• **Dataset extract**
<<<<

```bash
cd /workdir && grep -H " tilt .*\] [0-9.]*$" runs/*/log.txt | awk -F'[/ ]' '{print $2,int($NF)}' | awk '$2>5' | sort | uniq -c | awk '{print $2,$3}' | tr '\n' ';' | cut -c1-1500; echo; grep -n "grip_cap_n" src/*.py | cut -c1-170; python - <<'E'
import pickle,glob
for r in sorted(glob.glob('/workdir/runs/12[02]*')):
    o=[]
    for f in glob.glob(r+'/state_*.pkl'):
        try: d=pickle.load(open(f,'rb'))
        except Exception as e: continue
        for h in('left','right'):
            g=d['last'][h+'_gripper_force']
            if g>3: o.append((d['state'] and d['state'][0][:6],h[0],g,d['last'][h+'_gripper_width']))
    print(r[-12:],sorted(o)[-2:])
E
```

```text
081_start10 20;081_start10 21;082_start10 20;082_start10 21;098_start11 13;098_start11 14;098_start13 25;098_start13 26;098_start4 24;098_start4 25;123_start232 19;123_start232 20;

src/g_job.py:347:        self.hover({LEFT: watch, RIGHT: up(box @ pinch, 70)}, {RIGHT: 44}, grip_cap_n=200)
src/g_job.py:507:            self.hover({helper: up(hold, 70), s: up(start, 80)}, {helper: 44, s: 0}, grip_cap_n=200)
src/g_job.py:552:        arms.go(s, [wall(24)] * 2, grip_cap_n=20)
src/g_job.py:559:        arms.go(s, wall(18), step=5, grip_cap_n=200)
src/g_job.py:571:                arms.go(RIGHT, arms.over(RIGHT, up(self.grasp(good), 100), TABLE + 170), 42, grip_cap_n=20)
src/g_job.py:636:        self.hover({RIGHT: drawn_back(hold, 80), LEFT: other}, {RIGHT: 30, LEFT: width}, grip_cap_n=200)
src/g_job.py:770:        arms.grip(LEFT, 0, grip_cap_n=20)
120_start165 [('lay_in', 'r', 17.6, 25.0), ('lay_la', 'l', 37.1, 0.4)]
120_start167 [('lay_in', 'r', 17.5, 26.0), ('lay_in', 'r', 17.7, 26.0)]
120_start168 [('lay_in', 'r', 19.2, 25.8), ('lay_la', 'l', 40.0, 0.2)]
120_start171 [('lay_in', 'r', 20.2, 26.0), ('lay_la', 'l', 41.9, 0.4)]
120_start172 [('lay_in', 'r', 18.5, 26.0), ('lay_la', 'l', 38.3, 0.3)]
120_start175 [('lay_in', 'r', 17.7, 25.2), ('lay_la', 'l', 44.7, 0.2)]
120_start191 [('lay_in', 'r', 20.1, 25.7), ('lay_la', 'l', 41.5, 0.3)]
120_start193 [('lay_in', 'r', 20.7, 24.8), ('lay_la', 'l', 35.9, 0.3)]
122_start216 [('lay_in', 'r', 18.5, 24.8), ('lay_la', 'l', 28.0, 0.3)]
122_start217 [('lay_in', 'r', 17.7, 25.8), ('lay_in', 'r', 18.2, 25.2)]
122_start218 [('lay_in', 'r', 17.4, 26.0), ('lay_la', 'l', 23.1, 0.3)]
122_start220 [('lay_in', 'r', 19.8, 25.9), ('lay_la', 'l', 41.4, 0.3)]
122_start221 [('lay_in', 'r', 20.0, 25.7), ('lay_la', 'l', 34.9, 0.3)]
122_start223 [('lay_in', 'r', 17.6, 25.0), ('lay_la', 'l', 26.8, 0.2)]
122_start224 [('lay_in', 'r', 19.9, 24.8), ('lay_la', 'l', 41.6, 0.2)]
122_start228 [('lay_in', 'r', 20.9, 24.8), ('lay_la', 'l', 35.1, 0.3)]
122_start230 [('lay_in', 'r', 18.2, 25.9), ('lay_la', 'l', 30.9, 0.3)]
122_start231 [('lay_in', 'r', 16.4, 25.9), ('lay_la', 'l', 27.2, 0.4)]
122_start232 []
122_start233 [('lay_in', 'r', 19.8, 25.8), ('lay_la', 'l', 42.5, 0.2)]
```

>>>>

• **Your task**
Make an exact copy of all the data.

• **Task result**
```bash
cd /workdir && grep -H " tilt .*\] [0-9.]*$" runs/*/log.txt | awk -F'[/ ]' '{print $2,int($NF)}' | awk '$2>5' | sort | uniq -c | awk '{print $2,$3}' | tr '\n' ';' | cut -c1-1500; echo; grep -n "grip_cap_n" src/*.py | cut -c1-170; python - <<'E'
import pickle,glob
for r in sorted(glob.glob('/workdir/runs/12[02]*')):
    o=[]
    for f in glob.glob(r+'/state_*.pkl'):
        try: d=pickle.load(open(f,'rb'))
        except Exception as e: continue
        for h in('left','right'):
            g=d['last'][h+'_gripper_force']
            if g>3: o.append((d['state'] and d['state'][0][:6],h[0],g,d['last'][h+'_gripper_width']))
    print(r[-12:],sorted(o)[-2:])
E
```

```text
081_start10 20;081_start10 21;082_start10 20;082_start10 21;098_start11 13;098_start11 14;098_start13 25;098_start13 26;098_start4 24;098_start4 25;123_start232 19;123_start232 20;

src/g_job.py:347:        self.hover({LEFT: watch, RIGHT: up(box @ pinch, 70)}, {RIGHT: 44}, grip_cap_n=200)
src/g_job.py:507:            self.hover({helper: up(hold, 70), s: up(start, 80)}, {helper: 44, s: 0}, grip_cap_n=200)
src/g_job.py:552:        arms.go(s, [wall(24)] * 2, grip_cap_n=20)
src/g_job.py:559:        arms.go(s, wall(18), step=5, grip_cap_n=200)
src/g_job.py:571:                arms.go(RIGHT, arms.over(RIGHT, up(self.grasp(good), 100), TABLE + 170), 42, grip_cap_n=20)
src/g_job.py:636:        self.hover({RIGHT: drawn_back(hold, 80), LEFT: other}, {RIGHT: 30, LEFT: width}, grip_cap_n=200)
src/g_job.py:770:        arms.grip(LEFT, 0, grip_cap_n=20)
120_start165 [('lay_in', 'r', 17.6, 25.0), ('lay_la', 'l', 37.1, 0.4)]
120_start167 [('lay_in', 'r', 17.5, 26.0), ('lay_in', 'r', 17.7, 26.0)]
120_start168 [('lay_in', 'r', 19.2, 25.8), ('lay_la', 'l', 40.0, 0.2)]
120_start171 [('lay_in', 'r', 20.2, 26.0), ('lay_la', 'l', 41.9, 0.4)]
120_start172 [('lay_in', 'r', 18.5, 26.0), ('lay_la', 'l', 38.3, 0.3)]
120_start175 [('lay_in', 'r', 17.7, 25.2), ('lay_la', 'l', 44.7, 0.2)]
120_start191 [('lay_in', 'r', 20.1, 25.7), ('lay_la', 'l', 41.5, 0.3)]
120_start193 [('lay_in', 'r', 20.7, 24.8), ('lay_la', 'l', 35.9, 0.3)]
122_start216 [('lay_in', 'r', 18.5, 24.8), ('lay_la', 'l', 28.0, 0.3)]
122_start217 [('lay_in', 'r', 17.7, 25.8), ('lay_in', 'r', 18.2, 25.2)]
122_start218 [('lay_in', 'r', 17.4, 26.0), ('lay_la', 'l', 23.1, 0.3)]
122_start220 [('lay_in', 'r', 19.8, 25.9), ('lay_la', 'l', 41.4, 0.3)]
122_start221 [('lay_in', 'r', 20.0, 25.7), ('lay_la', 'l', 34.9, 0.3)]
122_start223 [('lay_in', 'r', 17.6, 25.0), ('lay_la', 'l', 26.8, 0.2)]
122_start224 [('lay_in', 'r', 19.9, 24.8), ('lay_la', 'l', 41.6, 0.2)]
122_start228 [('lay_in', 'r', 20.9, 24.8), ('lay_la', 'l', 35.1, 0.3)]
122_start230 [('lay_in', 'r', 18.2, 25.9), ('lay_la', 'l', 30.9, 0.3)]
122_start231 [('lay_in', 'r', 16.4, 25.9), ('lay_la', 'l', 27.2, 0.4)]
122_start232 []
122_start233 [('lay_in', 'r', 19.8, 25.8), ('lay_la', 'l', 42.5, 0.2)]
```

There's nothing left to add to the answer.